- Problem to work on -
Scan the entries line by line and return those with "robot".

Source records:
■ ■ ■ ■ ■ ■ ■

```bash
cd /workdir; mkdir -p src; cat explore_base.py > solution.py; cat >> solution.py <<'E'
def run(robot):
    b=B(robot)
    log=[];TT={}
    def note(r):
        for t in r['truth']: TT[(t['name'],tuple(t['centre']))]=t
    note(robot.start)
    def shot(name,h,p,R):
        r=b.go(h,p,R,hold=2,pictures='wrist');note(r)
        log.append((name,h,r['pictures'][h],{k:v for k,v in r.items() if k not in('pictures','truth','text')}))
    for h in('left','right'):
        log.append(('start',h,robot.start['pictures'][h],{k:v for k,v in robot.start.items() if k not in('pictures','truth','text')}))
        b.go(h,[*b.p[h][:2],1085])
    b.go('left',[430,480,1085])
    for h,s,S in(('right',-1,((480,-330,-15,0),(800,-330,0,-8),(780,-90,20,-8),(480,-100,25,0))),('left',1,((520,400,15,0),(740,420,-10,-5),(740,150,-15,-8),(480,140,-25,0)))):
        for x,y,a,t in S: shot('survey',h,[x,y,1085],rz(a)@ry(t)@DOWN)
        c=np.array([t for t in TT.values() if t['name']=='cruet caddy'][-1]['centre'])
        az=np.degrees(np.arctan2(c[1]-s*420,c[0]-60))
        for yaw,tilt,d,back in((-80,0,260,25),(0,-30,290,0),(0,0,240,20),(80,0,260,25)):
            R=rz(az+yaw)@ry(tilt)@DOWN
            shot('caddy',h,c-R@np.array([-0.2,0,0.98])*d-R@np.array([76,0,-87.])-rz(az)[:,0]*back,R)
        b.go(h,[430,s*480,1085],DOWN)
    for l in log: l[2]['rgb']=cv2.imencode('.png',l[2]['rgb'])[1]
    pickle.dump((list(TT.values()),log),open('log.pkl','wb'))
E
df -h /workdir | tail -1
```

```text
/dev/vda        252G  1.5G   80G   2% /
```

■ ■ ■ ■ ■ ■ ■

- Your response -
def run(robot):
    b=B(robot)
    note(robot.start)
        log.append(('start',h,robot.start['pictures'][h],{k:v for k,v in robot.start.items() if k not in('pictures','truth','text')}))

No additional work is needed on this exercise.